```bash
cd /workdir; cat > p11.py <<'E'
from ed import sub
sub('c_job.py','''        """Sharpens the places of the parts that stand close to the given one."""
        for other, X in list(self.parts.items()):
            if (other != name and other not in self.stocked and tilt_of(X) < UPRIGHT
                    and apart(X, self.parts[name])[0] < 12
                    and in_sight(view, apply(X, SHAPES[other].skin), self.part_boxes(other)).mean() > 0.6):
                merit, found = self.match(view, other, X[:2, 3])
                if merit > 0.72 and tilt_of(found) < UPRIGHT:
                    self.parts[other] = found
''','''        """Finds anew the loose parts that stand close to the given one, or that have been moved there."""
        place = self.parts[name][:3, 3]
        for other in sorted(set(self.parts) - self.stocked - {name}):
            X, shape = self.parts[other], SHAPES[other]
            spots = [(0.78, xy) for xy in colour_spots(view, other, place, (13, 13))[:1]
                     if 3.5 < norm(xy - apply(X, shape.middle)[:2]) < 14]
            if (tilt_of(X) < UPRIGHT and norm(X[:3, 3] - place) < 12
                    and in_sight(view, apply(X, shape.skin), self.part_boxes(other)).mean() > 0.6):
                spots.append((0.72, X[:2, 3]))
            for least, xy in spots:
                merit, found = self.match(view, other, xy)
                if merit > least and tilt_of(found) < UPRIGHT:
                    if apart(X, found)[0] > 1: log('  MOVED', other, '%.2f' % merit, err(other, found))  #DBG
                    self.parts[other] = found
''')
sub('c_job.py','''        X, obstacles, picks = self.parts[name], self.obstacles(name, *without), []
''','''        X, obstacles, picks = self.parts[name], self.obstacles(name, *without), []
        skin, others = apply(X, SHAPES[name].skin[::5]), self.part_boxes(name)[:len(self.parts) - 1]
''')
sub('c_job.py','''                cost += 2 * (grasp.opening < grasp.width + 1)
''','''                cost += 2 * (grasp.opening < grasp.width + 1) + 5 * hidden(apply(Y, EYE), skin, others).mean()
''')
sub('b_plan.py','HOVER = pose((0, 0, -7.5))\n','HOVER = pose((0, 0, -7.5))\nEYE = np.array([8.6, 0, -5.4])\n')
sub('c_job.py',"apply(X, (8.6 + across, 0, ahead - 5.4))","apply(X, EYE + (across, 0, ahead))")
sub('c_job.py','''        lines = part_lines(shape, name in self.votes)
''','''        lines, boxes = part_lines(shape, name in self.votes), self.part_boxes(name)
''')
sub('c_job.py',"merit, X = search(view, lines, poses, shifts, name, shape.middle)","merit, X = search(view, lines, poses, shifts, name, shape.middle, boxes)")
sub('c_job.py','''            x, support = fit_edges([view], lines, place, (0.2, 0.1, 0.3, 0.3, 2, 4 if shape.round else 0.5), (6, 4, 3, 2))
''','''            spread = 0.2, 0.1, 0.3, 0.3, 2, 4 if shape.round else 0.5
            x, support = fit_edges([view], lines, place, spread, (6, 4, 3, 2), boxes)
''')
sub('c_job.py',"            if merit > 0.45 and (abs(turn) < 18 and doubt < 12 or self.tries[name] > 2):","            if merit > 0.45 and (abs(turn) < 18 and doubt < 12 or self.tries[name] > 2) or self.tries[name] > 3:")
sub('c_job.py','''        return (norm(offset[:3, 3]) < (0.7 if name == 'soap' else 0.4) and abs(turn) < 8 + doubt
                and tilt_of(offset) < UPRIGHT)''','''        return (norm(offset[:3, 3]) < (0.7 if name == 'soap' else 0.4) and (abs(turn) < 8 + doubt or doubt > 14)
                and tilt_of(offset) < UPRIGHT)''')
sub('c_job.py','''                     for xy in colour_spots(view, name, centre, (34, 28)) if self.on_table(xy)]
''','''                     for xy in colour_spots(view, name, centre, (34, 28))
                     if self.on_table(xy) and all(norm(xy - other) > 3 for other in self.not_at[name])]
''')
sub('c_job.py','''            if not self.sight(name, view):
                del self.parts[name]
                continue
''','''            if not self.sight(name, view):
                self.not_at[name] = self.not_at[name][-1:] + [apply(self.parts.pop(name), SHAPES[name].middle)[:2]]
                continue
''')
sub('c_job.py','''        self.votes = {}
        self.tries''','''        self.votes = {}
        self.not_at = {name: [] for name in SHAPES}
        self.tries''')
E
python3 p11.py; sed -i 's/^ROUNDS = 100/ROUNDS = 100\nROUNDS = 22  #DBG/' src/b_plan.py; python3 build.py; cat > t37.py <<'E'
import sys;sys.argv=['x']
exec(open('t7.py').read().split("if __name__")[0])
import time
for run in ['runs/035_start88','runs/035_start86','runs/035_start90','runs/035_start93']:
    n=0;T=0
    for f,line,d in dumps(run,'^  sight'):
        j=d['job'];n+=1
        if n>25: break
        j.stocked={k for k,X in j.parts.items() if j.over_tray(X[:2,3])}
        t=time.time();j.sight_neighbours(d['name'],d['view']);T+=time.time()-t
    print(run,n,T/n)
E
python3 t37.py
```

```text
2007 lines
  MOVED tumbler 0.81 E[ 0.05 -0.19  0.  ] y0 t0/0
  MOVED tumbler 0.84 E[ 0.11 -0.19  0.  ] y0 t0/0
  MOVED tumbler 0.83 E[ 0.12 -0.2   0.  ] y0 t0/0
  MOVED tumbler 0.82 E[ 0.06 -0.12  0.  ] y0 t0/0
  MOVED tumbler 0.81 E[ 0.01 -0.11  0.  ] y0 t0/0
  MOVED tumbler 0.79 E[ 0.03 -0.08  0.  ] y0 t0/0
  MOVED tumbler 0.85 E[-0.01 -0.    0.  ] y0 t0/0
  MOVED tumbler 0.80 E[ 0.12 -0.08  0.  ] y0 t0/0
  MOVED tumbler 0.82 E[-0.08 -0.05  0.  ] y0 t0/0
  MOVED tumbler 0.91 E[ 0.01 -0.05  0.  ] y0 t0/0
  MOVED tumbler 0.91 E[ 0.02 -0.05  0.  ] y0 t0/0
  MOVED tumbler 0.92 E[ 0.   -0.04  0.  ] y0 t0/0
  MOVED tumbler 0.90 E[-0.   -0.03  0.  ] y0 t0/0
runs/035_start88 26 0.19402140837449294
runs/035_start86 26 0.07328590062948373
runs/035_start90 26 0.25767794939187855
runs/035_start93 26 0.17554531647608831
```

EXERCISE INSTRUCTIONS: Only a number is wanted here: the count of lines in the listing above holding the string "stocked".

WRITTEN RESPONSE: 3